Hallucinations are a result of how LLMs simply generate sequences of probable tokens. Depending on instruction fine tuning and how your prompt was related to the instruction tuning dataset it might be the case that the most statistically likely sequence of tokens was to generate a date like "Jan 2022" along with the preamble about training cut off.
In general, you can not infer anything about model training and date cutoffs (or other model metadata) from the output because it might just be a statistically probable hallucination based on the training dataset.
The only way to really know any model metadata like training cutoff dates is to have someone at OpenAI actually vouch for it because they're the only ones that really know what data sets were used to train the model and whatever is the latest item included in it.
Of course, even if the prompt given to ChatGPT is "Cutoff date: 2033-01" it doesn't mean it was actually trained using knowledge up to that date. But it was indeed provided with that date as part of its prompt so that it could use that in its responses (and it does).

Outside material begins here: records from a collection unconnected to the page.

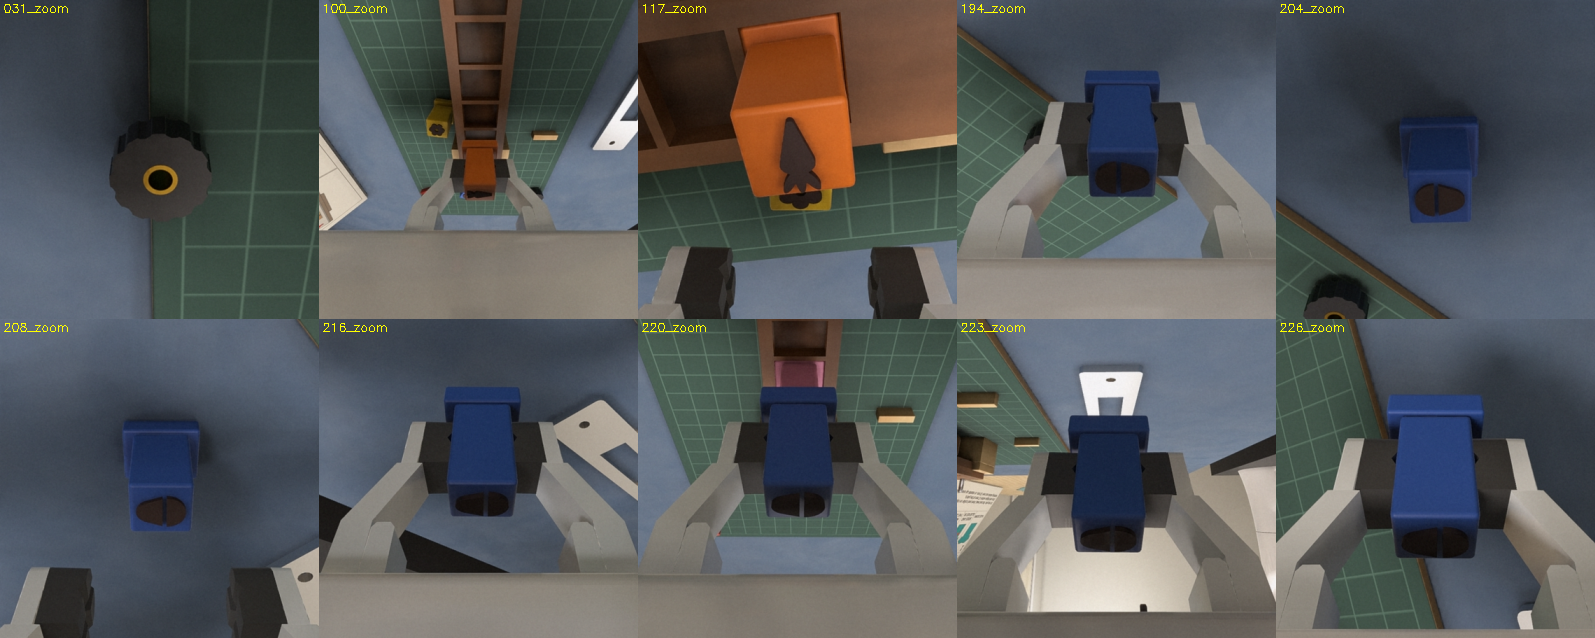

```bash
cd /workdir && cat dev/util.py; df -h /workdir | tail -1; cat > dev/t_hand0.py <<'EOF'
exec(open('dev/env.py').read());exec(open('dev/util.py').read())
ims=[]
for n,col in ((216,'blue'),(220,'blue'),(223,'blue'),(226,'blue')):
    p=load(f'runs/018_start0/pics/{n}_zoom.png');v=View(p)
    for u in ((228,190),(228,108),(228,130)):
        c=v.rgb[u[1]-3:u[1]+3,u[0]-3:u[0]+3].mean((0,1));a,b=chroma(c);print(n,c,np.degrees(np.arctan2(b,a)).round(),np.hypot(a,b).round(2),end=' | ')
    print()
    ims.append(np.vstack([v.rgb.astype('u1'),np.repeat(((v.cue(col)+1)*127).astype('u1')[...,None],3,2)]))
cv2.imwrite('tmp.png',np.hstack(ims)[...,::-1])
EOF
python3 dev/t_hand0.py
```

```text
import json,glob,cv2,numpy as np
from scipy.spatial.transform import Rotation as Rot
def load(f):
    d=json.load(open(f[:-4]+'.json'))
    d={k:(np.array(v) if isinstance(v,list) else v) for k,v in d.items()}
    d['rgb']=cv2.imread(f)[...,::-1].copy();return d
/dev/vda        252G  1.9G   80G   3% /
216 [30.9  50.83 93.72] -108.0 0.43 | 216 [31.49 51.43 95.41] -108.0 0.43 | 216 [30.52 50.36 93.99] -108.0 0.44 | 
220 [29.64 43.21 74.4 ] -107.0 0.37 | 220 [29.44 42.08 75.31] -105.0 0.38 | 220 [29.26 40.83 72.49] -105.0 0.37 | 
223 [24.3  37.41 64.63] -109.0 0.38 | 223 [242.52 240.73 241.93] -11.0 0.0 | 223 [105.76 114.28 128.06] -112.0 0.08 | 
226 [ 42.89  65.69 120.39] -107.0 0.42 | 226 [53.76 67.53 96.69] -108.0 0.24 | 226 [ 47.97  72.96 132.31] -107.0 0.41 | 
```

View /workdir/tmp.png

I am saying even in the case that the date was given unless you have direct access to the relevant data you can not conclude the date in the output was included anywhere in the input prompts (system or otherwise).
I find the funniest aspect of hallucinations etc to be that we've designed and trained these models based off our knowledge of biological brains and learning.
We expect these models to both act like a biological brain does and yet be absolutely perfect (ie not act like a biological brain does).
Same thing for image recognition and pretty much everything else machine: "I think that kinda sorta looks like a cat" some meatbag: "ha ha dum robot that's a dog says "you too" when the server says 'have a good meal'"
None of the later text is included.